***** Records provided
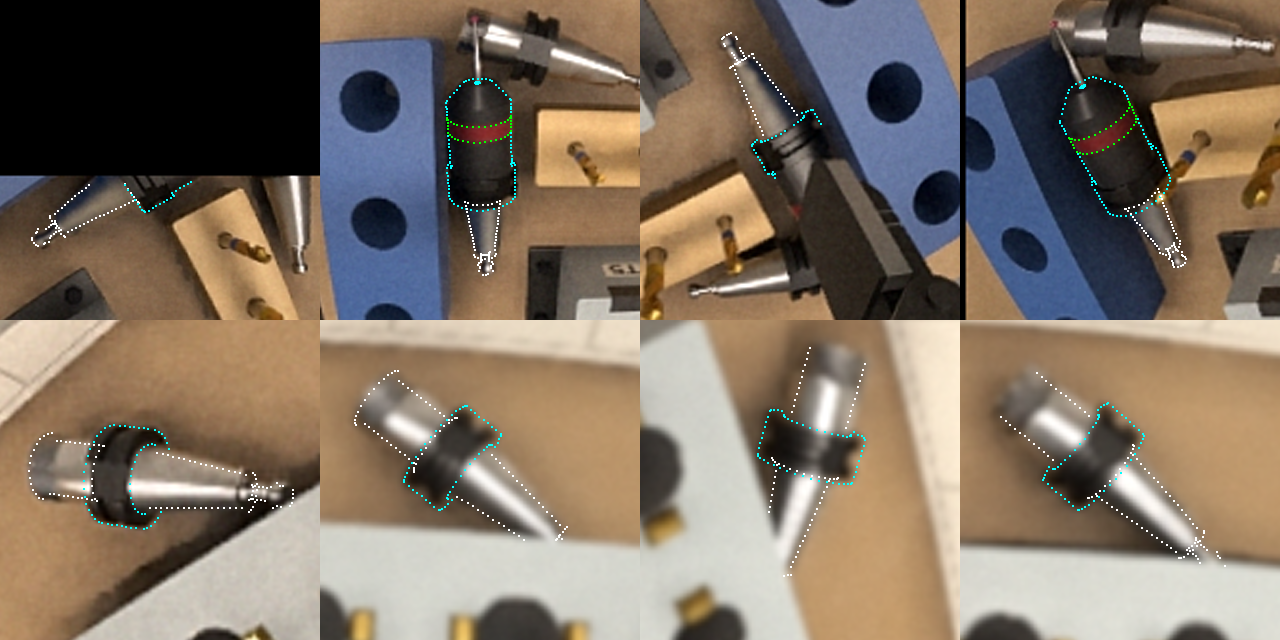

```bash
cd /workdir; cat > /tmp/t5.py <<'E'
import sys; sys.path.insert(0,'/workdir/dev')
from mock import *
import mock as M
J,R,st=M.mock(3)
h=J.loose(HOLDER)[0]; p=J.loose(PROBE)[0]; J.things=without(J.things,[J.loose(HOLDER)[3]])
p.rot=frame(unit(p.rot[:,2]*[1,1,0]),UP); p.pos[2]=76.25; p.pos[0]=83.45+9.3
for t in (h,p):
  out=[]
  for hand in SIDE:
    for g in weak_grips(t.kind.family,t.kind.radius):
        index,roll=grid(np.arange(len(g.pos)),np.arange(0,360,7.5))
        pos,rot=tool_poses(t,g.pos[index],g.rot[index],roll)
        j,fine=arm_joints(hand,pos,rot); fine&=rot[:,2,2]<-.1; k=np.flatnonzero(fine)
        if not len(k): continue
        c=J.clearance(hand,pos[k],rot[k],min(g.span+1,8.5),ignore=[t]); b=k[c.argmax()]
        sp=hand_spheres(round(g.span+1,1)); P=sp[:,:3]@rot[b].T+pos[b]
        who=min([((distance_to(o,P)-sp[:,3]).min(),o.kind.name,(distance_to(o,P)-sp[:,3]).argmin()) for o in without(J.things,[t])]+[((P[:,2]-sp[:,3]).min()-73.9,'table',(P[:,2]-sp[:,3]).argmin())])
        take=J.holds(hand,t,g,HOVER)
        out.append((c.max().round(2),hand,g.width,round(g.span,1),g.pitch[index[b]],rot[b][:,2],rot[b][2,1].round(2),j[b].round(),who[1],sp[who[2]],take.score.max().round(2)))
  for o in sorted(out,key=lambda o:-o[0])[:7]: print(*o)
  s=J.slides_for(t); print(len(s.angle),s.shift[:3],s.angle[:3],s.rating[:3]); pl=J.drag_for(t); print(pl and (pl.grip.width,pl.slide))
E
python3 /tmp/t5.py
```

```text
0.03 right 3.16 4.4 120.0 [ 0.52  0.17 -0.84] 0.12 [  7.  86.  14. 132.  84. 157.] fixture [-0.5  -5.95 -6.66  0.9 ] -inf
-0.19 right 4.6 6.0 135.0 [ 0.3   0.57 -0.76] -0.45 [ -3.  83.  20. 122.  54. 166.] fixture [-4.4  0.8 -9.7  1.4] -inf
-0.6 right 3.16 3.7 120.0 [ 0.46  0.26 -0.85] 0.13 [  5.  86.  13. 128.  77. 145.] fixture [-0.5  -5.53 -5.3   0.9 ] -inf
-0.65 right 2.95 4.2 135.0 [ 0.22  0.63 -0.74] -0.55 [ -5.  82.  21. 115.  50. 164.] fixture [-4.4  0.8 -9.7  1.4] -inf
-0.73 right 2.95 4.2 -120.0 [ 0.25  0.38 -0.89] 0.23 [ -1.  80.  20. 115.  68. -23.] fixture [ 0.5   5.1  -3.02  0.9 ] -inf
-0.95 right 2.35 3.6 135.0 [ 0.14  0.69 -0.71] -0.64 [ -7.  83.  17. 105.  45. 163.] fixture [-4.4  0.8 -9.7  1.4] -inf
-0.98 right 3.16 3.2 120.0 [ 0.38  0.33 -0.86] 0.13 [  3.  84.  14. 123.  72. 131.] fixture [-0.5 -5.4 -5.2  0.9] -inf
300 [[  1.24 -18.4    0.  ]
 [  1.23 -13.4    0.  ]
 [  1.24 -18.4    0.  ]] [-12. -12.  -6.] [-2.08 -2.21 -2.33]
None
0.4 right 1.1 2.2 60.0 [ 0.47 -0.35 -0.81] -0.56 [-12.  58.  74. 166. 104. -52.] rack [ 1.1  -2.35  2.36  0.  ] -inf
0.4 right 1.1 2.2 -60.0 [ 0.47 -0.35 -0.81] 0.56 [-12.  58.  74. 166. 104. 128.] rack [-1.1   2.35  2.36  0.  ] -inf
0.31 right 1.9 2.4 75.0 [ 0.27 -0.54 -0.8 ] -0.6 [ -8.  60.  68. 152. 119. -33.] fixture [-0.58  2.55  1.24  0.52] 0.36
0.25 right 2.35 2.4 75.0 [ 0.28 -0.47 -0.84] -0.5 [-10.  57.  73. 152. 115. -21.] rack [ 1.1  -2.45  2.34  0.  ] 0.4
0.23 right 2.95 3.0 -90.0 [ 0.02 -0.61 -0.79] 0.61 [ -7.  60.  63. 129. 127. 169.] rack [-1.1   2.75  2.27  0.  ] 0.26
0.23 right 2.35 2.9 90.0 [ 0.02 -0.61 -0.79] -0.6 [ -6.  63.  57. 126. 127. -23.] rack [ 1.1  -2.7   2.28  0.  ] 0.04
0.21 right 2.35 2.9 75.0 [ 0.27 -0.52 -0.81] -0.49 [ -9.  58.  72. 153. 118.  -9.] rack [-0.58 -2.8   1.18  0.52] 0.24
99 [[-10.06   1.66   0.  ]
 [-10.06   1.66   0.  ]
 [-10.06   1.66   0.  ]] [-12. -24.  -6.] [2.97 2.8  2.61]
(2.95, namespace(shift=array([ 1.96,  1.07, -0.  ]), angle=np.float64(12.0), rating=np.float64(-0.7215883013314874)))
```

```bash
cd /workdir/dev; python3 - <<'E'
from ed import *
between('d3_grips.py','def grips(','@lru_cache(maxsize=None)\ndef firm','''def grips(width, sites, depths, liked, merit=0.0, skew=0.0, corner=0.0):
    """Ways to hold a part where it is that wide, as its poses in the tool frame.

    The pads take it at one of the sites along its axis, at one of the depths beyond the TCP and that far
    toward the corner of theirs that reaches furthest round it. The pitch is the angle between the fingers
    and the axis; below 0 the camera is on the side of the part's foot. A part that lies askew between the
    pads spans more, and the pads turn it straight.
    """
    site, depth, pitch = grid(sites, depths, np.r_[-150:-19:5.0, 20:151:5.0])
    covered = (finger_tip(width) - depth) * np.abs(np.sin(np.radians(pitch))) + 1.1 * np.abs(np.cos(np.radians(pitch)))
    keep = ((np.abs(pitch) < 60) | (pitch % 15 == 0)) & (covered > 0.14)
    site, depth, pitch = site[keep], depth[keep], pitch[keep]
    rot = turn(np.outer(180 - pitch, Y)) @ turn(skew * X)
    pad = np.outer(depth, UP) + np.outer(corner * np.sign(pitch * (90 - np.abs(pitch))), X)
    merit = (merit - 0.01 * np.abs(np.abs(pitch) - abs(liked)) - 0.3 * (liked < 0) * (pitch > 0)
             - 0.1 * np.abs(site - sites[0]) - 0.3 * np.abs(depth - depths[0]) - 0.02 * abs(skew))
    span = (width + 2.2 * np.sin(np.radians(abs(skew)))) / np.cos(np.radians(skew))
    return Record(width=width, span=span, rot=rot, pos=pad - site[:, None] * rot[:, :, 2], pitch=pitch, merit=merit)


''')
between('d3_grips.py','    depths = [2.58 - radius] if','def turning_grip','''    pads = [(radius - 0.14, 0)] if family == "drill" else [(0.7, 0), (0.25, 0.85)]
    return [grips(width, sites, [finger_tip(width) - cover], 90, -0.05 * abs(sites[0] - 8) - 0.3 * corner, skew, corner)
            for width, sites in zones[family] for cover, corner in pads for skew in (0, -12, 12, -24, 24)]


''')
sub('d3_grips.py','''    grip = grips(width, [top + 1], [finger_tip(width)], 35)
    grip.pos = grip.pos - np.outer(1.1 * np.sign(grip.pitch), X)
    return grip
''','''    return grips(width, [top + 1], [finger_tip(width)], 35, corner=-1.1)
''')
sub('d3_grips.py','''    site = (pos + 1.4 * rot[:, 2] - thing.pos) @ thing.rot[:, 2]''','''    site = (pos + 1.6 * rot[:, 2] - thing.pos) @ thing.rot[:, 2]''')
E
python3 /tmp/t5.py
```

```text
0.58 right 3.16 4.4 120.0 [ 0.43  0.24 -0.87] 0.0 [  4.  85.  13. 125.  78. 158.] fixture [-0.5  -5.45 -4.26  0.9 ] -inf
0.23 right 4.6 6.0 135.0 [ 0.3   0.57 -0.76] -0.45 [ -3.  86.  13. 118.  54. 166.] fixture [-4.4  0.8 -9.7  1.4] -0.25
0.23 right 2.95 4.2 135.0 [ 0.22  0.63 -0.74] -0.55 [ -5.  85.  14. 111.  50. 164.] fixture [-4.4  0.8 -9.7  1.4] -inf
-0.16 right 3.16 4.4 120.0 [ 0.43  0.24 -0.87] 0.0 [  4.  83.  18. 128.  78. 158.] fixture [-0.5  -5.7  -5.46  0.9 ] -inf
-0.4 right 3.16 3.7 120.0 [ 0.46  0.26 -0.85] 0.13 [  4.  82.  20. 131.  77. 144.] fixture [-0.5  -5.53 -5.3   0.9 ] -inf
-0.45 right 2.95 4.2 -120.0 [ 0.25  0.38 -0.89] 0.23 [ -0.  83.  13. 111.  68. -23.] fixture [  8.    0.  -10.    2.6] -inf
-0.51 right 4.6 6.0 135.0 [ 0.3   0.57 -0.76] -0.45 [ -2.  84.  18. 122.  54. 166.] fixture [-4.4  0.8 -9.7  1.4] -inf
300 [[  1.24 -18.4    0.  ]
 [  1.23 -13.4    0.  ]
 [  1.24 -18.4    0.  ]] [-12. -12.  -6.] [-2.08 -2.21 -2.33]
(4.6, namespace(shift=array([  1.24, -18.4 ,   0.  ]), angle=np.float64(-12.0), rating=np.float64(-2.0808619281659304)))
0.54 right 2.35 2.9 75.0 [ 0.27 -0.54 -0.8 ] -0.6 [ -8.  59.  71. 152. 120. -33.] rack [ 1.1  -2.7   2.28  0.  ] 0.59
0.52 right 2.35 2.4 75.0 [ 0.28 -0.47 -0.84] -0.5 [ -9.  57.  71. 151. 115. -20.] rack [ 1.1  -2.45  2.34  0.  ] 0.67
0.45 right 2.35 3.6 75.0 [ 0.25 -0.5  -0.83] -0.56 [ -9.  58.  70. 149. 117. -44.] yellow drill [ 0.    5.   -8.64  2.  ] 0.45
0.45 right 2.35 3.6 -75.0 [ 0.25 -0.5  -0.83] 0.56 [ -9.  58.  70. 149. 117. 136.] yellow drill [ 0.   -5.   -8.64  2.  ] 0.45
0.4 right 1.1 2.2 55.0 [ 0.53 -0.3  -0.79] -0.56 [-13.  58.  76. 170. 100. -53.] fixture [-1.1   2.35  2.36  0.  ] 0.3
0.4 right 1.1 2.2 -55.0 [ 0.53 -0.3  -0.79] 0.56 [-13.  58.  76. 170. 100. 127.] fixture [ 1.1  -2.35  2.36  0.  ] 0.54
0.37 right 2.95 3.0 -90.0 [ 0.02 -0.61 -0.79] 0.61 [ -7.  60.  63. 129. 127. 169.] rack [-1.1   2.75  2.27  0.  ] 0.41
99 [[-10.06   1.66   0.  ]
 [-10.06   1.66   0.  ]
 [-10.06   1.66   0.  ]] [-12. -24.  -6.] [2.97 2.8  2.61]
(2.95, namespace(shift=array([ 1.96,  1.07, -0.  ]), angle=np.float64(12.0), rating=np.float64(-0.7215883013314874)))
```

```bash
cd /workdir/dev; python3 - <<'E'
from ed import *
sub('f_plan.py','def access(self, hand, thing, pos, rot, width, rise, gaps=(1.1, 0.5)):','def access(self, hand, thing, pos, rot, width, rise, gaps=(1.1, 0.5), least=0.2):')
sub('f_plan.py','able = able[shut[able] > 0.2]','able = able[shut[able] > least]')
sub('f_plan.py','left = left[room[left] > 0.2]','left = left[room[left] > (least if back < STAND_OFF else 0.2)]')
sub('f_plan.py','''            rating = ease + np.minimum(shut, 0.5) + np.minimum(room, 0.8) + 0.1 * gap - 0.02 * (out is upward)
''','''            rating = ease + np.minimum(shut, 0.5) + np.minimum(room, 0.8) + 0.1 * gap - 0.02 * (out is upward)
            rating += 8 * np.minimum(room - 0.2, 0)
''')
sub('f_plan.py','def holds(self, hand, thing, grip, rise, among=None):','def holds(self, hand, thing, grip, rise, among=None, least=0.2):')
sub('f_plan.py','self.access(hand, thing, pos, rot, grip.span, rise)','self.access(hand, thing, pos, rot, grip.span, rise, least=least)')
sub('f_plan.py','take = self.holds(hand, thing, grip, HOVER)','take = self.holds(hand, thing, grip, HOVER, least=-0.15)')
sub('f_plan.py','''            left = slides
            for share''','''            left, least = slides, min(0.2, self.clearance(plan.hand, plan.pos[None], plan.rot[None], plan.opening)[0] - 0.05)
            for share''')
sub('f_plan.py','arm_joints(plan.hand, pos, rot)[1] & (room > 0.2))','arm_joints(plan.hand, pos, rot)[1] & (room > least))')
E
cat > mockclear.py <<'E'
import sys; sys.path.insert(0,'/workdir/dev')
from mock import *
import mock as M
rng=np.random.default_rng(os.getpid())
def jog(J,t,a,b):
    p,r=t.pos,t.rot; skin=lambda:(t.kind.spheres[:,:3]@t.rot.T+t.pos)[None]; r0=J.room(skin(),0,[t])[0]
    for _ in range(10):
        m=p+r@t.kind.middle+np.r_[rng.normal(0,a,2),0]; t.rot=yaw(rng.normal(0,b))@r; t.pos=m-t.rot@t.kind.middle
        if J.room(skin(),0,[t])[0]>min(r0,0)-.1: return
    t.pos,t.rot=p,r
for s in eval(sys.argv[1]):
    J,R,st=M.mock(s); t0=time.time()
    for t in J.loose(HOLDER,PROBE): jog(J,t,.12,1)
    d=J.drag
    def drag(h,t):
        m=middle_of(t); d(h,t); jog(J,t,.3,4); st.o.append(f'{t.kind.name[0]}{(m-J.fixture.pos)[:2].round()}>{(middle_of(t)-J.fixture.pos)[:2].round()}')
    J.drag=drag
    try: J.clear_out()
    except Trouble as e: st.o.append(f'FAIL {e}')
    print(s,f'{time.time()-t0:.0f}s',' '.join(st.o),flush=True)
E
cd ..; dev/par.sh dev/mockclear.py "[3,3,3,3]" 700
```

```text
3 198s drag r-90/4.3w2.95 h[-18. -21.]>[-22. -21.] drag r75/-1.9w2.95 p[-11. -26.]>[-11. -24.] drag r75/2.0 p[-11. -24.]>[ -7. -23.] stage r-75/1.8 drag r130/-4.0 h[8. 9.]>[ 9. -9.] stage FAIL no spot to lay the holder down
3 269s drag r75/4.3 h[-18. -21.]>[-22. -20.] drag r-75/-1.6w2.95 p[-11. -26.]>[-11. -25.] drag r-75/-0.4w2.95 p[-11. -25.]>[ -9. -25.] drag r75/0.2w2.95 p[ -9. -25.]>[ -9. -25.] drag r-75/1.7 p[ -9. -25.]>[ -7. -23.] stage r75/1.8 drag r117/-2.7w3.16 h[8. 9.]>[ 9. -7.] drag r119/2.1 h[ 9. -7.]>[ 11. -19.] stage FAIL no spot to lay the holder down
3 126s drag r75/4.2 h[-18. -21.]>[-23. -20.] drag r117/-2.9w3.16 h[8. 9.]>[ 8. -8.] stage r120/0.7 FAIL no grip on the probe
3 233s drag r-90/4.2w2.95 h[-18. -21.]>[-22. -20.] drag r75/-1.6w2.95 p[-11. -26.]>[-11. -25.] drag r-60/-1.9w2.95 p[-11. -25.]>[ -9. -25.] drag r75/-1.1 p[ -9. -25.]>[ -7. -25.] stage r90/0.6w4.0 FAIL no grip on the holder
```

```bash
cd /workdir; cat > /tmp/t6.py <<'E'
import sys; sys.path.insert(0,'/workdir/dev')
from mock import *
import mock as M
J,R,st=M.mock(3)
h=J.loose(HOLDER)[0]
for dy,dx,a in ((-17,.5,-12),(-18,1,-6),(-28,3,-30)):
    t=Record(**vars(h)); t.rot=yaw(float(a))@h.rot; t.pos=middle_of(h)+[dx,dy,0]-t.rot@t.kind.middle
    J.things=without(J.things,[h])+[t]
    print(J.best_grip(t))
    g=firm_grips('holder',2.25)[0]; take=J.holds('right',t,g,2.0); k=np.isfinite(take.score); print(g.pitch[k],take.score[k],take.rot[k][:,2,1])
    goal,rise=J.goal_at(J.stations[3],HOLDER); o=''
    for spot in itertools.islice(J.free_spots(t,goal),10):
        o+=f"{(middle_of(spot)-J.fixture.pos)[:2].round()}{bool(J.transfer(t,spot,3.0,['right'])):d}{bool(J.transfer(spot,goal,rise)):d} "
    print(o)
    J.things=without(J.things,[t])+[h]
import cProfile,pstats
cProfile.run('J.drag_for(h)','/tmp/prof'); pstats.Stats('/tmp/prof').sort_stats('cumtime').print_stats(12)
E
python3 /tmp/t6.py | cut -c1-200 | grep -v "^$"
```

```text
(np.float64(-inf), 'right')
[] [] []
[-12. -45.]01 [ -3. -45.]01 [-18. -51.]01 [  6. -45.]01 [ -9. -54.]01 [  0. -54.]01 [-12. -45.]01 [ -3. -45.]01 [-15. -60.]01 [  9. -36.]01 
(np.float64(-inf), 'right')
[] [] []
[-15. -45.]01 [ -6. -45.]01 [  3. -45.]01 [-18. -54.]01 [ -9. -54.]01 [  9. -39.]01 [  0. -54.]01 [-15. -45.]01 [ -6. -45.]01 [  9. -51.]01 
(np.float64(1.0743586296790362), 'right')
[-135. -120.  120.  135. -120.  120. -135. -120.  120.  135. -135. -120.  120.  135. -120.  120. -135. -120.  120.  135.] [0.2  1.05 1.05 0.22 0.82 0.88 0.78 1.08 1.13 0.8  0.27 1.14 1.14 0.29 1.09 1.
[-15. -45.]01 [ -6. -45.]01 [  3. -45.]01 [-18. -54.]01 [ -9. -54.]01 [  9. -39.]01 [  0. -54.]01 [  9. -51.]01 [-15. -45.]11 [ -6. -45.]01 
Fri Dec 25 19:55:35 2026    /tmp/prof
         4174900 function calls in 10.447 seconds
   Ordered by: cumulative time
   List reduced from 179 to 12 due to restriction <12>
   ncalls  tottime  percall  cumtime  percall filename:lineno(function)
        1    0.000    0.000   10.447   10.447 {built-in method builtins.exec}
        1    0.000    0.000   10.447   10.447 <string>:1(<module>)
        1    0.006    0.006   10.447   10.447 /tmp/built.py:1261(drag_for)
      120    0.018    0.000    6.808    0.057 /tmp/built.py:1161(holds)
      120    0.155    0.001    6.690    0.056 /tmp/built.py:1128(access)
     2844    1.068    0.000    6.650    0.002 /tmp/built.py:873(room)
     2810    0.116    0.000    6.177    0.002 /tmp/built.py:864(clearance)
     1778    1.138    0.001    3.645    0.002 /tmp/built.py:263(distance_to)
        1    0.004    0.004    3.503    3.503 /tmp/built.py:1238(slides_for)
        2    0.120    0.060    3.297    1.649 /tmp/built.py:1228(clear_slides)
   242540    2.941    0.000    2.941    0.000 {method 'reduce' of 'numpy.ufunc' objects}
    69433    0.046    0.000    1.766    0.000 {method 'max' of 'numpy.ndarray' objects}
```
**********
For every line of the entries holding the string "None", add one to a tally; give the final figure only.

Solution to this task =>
6